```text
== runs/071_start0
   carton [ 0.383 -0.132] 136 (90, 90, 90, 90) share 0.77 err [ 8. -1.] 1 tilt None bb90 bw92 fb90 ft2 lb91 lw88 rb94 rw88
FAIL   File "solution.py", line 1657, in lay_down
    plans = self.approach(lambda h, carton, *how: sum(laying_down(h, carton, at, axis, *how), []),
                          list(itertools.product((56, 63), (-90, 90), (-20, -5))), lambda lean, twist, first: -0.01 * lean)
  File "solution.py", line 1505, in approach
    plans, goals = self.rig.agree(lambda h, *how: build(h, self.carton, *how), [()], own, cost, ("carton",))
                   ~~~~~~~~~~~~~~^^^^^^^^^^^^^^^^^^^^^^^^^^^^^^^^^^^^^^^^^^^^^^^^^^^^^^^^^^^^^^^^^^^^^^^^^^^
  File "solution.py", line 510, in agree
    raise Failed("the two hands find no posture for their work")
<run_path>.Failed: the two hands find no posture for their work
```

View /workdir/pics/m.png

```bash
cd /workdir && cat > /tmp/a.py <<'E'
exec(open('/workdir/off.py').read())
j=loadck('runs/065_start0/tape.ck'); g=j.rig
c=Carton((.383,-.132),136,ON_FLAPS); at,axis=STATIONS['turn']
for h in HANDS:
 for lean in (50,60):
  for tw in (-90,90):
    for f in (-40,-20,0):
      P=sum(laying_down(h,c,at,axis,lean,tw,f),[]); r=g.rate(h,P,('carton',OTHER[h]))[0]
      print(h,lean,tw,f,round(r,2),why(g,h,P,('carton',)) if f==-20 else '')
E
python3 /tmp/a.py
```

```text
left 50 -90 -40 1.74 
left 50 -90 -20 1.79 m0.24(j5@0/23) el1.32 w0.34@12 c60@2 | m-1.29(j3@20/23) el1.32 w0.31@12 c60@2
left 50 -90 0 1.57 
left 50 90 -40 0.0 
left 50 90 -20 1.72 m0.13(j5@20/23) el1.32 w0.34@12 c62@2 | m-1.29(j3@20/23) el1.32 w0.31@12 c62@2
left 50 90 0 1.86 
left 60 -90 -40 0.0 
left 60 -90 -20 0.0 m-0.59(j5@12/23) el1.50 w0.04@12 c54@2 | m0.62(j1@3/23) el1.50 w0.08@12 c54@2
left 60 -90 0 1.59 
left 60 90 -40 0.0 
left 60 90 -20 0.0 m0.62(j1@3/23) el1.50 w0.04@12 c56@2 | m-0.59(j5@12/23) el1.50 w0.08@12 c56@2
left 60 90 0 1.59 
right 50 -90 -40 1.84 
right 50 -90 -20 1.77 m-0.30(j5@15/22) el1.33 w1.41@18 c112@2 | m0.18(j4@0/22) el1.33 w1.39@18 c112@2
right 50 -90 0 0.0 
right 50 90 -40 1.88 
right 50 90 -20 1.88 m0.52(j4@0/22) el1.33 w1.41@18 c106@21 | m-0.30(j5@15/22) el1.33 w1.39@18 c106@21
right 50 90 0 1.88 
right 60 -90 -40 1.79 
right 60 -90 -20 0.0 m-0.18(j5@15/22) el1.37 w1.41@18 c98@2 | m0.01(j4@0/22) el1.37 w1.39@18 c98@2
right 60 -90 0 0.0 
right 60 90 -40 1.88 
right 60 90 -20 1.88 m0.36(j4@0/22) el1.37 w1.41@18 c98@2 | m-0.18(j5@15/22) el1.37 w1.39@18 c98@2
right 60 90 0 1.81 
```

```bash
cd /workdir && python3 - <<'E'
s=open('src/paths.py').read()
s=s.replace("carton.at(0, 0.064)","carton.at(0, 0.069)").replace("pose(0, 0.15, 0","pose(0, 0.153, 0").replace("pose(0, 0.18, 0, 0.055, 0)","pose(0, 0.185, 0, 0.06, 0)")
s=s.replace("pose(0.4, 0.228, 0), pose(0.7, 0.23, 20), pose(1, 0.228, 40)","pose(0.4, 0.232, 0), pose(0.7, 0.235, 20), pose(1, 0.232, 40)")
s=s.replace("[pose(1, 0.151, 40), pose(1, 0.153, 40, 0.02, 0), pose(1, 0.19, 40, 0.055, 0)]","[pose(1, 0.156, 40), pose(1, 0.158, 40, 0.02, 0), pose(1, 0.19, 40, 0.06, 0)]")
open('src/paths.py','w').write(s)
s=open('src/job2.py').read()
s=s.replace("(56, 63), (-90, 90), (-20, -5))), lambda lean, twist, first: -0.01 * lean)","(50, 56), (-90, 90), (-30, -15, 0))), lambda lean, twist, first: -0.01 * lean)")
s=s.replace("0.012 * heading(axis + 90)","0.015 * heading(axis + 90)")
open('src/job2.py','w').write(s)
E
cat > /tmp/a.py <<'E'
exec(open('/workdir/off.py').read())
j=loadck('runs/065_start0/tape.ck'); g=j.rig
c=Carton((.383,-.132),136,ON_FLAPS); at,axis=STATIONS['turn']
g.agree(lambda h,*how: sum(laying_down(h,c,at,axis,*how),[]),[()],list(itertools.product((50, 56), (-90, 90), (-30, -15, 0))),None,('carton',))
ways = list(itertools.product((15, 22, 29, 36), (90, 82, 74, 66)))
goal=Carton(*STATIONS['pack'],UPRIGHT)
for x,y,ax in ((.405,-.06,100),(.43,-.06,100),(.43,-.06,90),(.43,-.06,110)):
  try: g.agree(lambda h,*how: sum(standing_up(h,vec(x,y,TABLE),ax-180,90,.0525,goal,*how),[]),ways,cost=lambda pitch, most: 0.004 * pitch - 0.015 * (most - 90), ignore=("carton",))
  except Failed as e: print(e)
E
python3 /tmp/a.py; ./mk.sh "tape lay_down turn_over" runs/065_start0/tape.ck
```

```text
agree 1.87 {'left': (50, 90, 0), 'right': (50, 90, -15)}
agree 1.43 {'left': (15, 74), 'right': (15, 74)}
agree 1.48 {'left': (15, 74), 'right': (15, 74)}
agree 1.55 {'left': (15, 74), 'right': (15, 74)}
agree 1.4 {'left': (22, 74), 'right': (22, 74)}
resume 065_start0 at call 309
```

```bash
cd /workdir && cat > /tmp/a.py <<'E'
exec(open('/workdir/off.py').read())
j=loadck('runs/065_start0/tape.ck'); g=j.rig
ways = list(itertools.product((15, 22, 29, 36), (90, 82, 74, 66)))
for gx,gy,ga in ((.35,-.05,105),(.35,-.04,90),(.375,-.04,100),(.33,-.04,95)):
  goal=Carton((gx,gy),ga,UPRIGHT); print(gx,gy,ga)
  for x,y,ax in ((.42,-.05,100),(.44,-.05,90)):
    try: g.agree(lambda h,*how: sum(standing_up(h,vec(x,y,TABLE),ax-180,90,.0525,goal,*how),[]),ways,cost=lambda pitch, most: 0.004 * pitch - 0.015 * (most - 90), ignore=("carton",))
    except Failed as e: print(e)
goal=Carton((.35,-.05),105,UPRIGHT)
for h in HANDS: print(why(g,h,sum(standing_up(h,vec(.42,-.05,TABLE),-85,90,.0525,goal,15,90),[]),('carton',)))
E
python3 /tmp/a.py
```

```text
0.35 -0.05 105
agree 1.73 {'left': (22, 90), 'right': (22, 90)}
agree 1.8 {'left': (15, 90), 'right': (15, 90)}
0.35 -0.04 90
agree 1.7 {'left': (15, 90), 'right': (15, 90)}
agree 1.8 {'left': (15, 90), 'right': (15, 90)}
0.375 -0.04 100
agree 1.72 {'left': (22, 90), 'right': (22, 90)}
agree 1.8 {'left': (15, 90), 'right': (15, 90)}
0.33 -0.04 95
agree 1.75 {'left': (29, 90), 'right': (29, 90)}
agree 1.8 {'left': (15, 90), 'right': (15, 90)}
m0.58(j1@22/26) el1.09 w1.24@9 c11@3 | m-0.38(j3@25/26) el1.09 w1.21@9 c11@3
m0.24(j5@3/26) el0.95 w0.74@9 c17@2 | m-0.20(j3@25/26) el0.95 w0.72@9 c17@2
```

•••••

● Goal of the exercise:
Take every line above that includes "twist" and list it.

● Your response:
                          list(itertools.product((56, 63), (-90, 90), (-20, -5))), lambda lean, twist, first: -0.01 * lean)
s=s.replace("(56, 63), (-90, 90), (-20, -5))), lambda lean, twist, first: -0.01 * lean)","(50, 56), (-90, 90), (-30, -15, 0))), lambda lean, twist, first: -0.01 * lean)")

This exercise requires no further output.